CHAPITRE
II
LE
CHANOINE DE SAINT-AUGUSTIN (1210 - 1220 ?)
C'était en 1210, " don Fernando avait quinze ans révolus : " l'âge des
rêves et des espérances ! Briser tous ces rêves, renoncer à toutes ces
espérances, quitter le toit paternel, une mère adorée, des amitiés,
précieuses, pour une nature aussi aimante que la sienne, le sacrifice
était dur ! Il le fit sans hésitation ni réserve, avec la spontanéité et
l'énergie d'une âme qui préfère l'héritage des saints à toutes les
couronnes de la terre, et put redire en toute vérité, avec le
Roi-Prophète : " Le passereau et la tourterelle se bâtissent un nid pour
déposer leurs petits. Pour moi, Seigneur, vos autels seront à jamais ma
demeure, "
Le Prieur du monastère, don Gonzalve Mandez, l'accueillit avec
bienveillance. Nous avons ici un indice que les parents ne refusèrent
pas leur consentement à la vocation de leur fils ; car, peu de temps
après, il revêtait, sans obstacle et dans la plénitude de sa liberté, la
robe blanche et l'aumusse des Chanoines réguliers de Saint-Augustin. "

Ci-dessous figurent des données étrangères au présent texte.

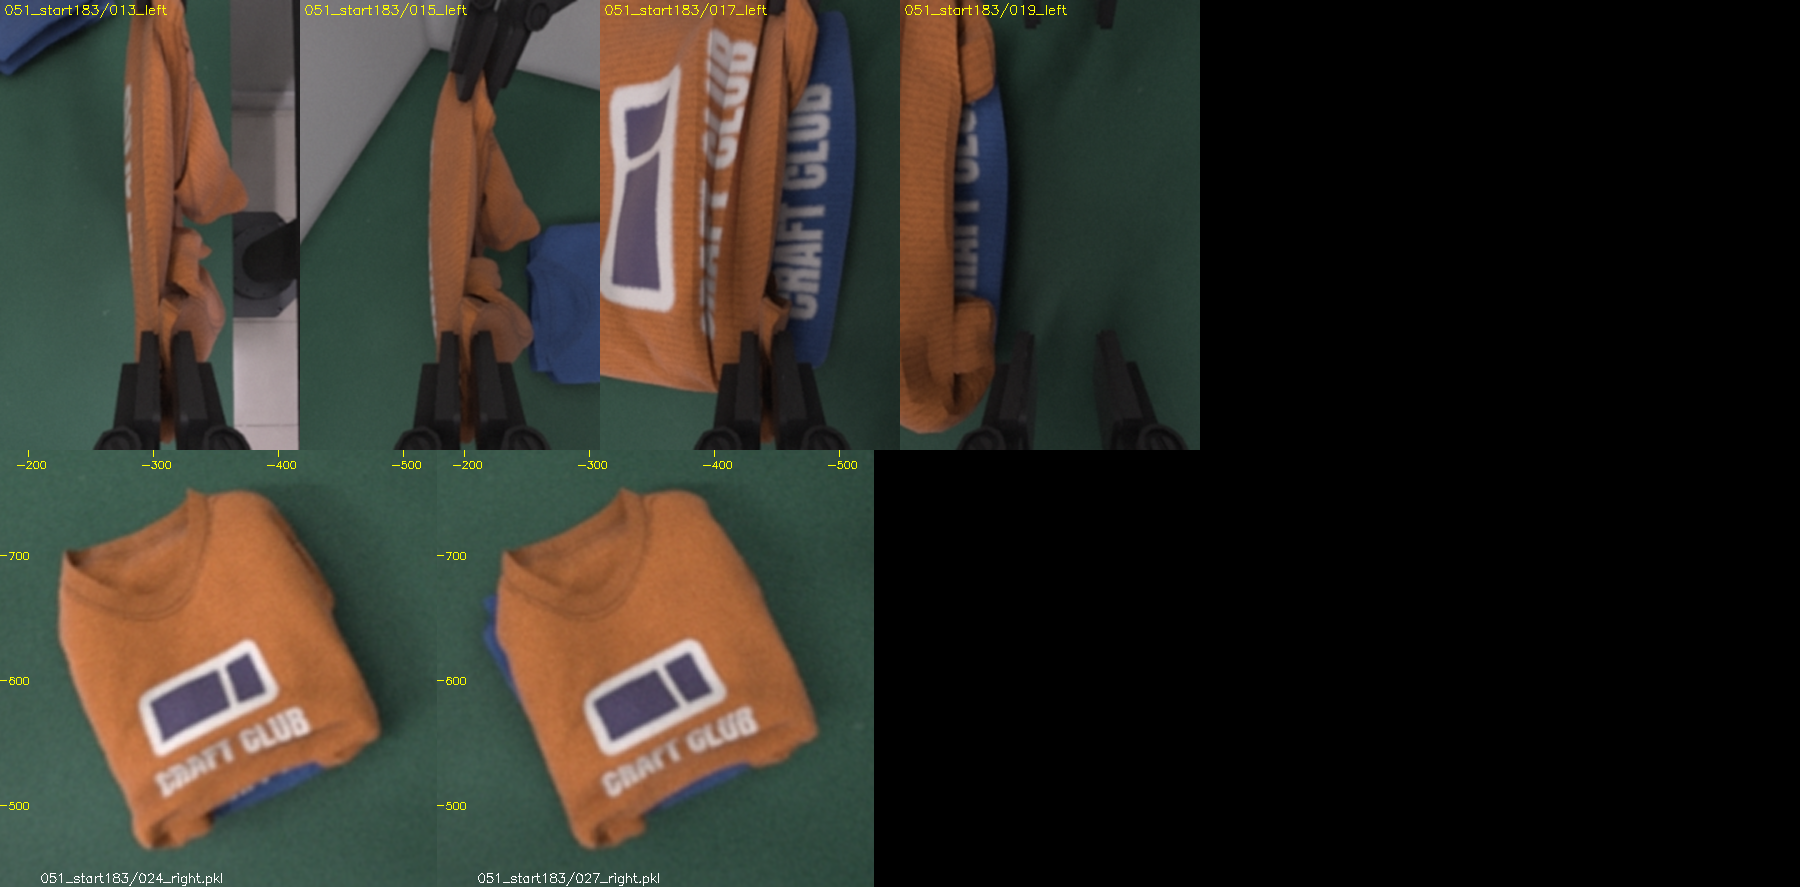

Il le fit avec humilité et dévotion ", ajoute son biographe. Deux mots
bien riches dans leur concision; car ils nous révèlent les sentiments
intimes et les beautés d'un cœur tout pétri d'esprit de sacrifice et
d'amour de Dieu.
" Qui a donné son cœur a tout donné ", écrira-t-il plus tard. Il a donné
son cœur à Dieu ; il ne le reprendra pas, mais il ne laissera pas d'être
en butte à de terribles assauts dont les documents primitifs vont nous
révéler la nature.
Le monastère était tout près de Lisbonne, trop près. Cette proximité
permettait, entre le jeune chanoine et " ses amis ", une fréquence de
rapports qui n'était pas sans troubler la paix de sa cellule. Ces
visiteurs — que les vieilles chroniques qualifient " d'amis charnels ",
c'est-à-dire imbus de cet esprit du monde qui est en éternelle
contradiction avec l'esprit de l'Évangile, n'épargnaient rien de ce que
peut suggérer l'affection pour le ressaisir et l'arracher au cloître. Il
résistait victorieusement à toutes les attaques, à toutes les séductions
; mais sachant par expérience que la lutte contre ceux qu'on aime finit
par énerver les caractères les mieux trempés, et ne voulant à aucun prix
s'exposer à perdre le trésor de sa vacation, il résolut de se dérober à
leurs sollicitations importunes et de chercher une autre tente pour s'y
fixer. Il rencontra un obstacle inattendu dans le refus de Gonzalve
Mendez, " qu'avaient charmé les rares qualités du fils de don Martin,
ses talents, sa piété angélique, son exquise amabilité ", et qui fondait
sur lui les plus grandes espérances. " Ayant enfin obtenu, à force de
larmes et de prières, l'autorisation du Père Prieur, il quitta, non la
milice où il s'était enrôlé, mais le théâtre du combat, non par caprice,
mais dans un élan de ferveur, et se transporta au monastère de
Sainte-Croix de Coïmbre . "
L'abbaye de Sainte-Croix avait sur celle de Saint-Vincent de Lisbonne
l'avantage inappréciable d'être le berceau de l'institut augustinien.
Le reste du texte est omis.